Digitization has changed the approach to business and introduced global and looming platforms to explore enormous opportunities. Now, the digital world has given new wings and colors to add to your business such as gaining popularity globally, doing digital promotions and advertisements, and earning more profits. The only thing that can limit your growth is the continuous cash flow which is a significant challenge to manage and get over. However, traditional loan suppliers and banks allow you to raise capital on their terms. Their process asks you for tedious paperwork, long durations, heavy interest, and fixed hefty installments. Here, Revenue-based Financing (RBF) comes in to help you raise capital within a short duration and without giving up equity.

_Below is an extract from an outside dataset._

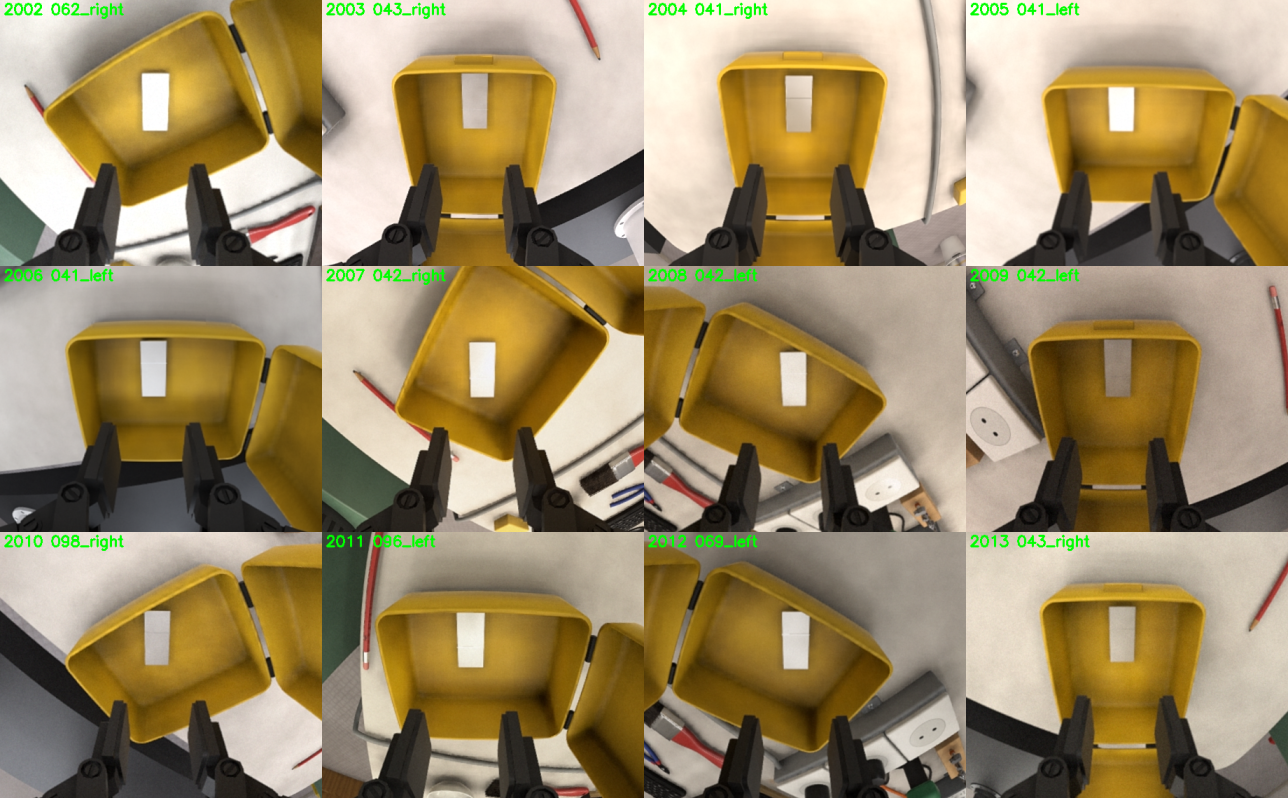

Revenue-based Financing (RBF) is a substantial funding solution for digital businesses. It allows you to raise capital without the fear of equity dilution. The idea is to provide funds to a business in exchange for the business’s future revenue till a certain predetermined amount has been paid. Besides, RBF is popular with highlighting the following benefits –
- No fear of equity dilution – RBF never asks to stake equity in return for the loan amount.
- Be your boss – RBF providers never demand any signatory position on the board of directors or promoters.
- Fast process and cash disbursement: RBF Ventures has an automated and data-based process. AI system enables easy and fast cash disbursement.
- Transparent Process: The process is automated and system-based ensuring transparency between lender and finance company.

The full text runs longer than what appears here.